It is easy to give advice about making sure that you start your retirement planning efforts early so that you are fully prepared when the time comes, and clearly this is the best course of action. But there is an ideal reality, and there is the real world where many people find themselves residing. Not everyone is positioned perfectly when their retirement years come into focus, and while it is true that this is sometimes due to a lack of planning there are also forces at work that are out of the control of the individual. You don’t have to look too far back into the past see one of these circumstances in the form of the 2008 Wall Street debacle that played havoc with many retirement plans.
So what do you do if you find yourself in need of income when you are retired? If you own your home outright or have significant equity in it one option that is available to you is a reverse mortgage. With a reverse mortgage, rather than you paying the bank, the bank pays you, and in return it gains equity in your home. Because you’re not required to make any payments you can’t default, and your credit score and your income are not relevant to the lender. The only requirements other than having sufficient equity are that you must be at least 62 years of age and live in the home in question as your primary place of residence.

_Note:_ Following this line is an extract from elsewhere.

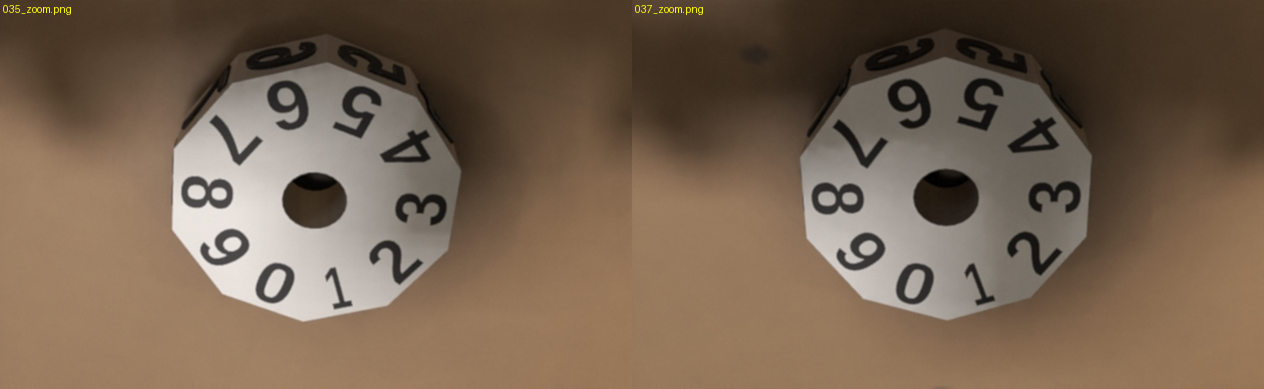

Home Equity Conversion Mortgages are backed by the federal government so you can rest assured that this type of reverse mortgage is totally legitimate. The term of the loan ends upon your death or when you choose to move out of the residence of your own volition. At that time you or your heirs can sell the house to pay off the loan and pocket the remainder. It should be mentioned that you do not have to sell the home; you are only required to pay off the loan and you can do so using any source of funding you choose.